Такова была палата аудиенций, где наместник Гора выслушивал все мольбы о хлебе и семенах, подлежавшие личному его рассмотрению. Здесь восседал он и на третий день после уже известной нам беседы со своим домоправителем Маи-Сахме, который стоял позади него, а дотоле и вправду напоил его наконец своей шипучкой, восседал, только что отпустив косматое, бородатое и обутое в остроносые башмаки посольство из страны великого царя Муршили, то есть из Хатти, где тоже свирепствовала засуха, — отпустив довольно-таки рассеянно и небрежно, что все заметили, ибо, диктуя своему «истинному писцу», отвалил хеттским городским старостам больше пшеницы, полбы, мавританского проса и риса, и притом по более низким ценам, чем предложили сами хеттеяне.
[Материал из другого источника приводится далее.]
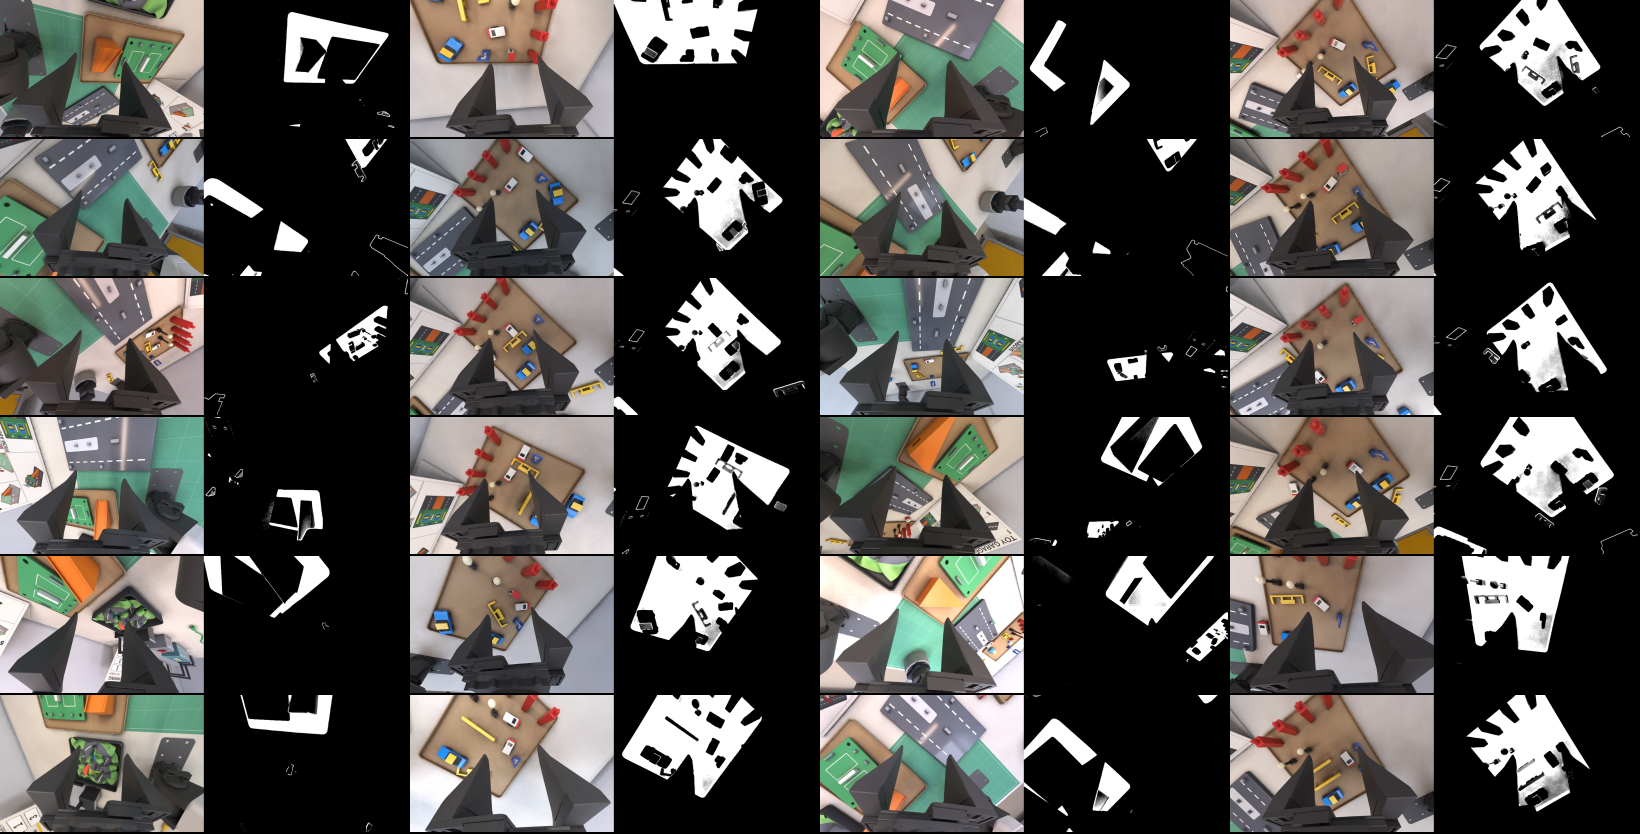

Одни объясняли это государственной мудростью, полагая, что по каким-то, значит, соображениям мировой политики понадобилось оказать внимание царю Муршили; другие приписывали это недомоганью Единственного Друга, ибо еще перед началом приема он заявил, что у него пылевой катар, и то и дело прикладывал ко рту платок.
Поверх платка, широко раскрытыми глазами, глядел он вперед, когда хеттеяне удалились и в палату ввели очередную группу азиатов: один из них выделялся высоким ростом, у другого была голова грустного льва, третий был крепок и плотен, четвертый отличался длинными, подвижными ногами, пятый и шестой не скрывали грубой воинственности, у седьмого были влажные глаза и губы, восьмой стрелял колючими взглядами, девятый обращал на себя внимание своей костлявостью, десятый — кудрявыми волосами, окладистой бородой и яркостью алой и синей, окрашенной соком багрянок ткани одежд. У каждого, таким образом, была своя особенность. Дойдя до середины палаты, они нашли своевременным поцеловать землю, и Единственному пришлось подождать, чтобы они поднялись, после чего, движением мухогонки, он сделал им знак подойти ближе. Они подошли и пали ниц снова.
— Так много? — спросил он измененным голосом, бог весть почему понизив его чуть ли не до ворчанья. — Десять человек сразу? Так почему бы уж не одиннадцать? Толмач, спроси у них, почему их не одиннадцать, а то, пожалуй, и двенадцать. Или вы понимаете по-египетски?
— Не настолько, насколько нам хотелось бы, господин наш, прибежище наше, — ответил на своем наречье один из них, с ногами бегуна, явно обладавший к тому же и подвижным языком. — Ты как фараон. Ты как Луна, этот милосердный отец, шествующий в своем величественном облачении. Ты как первородный, по-своему прекрасный телец, Мошель, повелитель! Сердца наши единогласно славят того, кто торгует здесь хлебом, Кормильца стран, пищу мира, человека, без которого никто не мог бы дышать, и желают ему стольких лет жизни, сколько в году дней. Но язык твой, Адон, не прогневайся, мы, рабы твои, понимаем недостаточно, чтобы вести на нем торговые переговоры!
— Ты как фараон, — повторили они хором.
Покуда переводчик быстро и деловито-монотонно переводил речь Неффалима, Иосиф пожирал глазами стоявших перед ним братьев. Он узнал их всех и без труда определил каждого, как ни изменило их время. Вот большой Рувим, уже совсем седой, на столпоподобных ногах, и сильные мышцы его лица свирепо напряжены. Бог судеб, она была здесь вся целиком, истощенная ненавистью стая волков, что бросилась на него с криком: «Снять, снять!», хотя он умолял их: «Не рвите его!», они были здесь все, как один, злодеи, которые, улюлюкая, волокли его в яму, не слушая, как он растерянно вопрошал их, вопрошал самого себя, вопрошал небо: «Ах, ах, что со мной делают?!», которые продали его измаильтянам, словно безродного раба, за двадцать сребреников и у него на глазах окунули в кровь заколотого козленка остатки платья. Они были здесь, его вынырнувшие из времени братья во Иакове, убившие его из-за снов, пришедшие к нему тоже благодаря снам, и все это было похоже на сон. Перед ним стояли все шестеро красноглазых и четыре сына служанок: аспид Валлы и ее собиратель новостей, кряжистый первенец Зелфы в военном полукафтане, прямой Гад, и его брат, сластена и лакомка. Он был одним из младших, превосходя годами лишь дюжего осла Иссахара и просмоленного Завулона — а лицо его было уже все в морщинах, и много серебра было у него в бороде и в гладких, намасленных волосах. Предвечный, как они постарели! Это было трогательно, как трогательна сама жизнь. Но он испугался, когда увидел их, ибо почти немыслимо было, чтобы отец еще жил, если они уже так стары.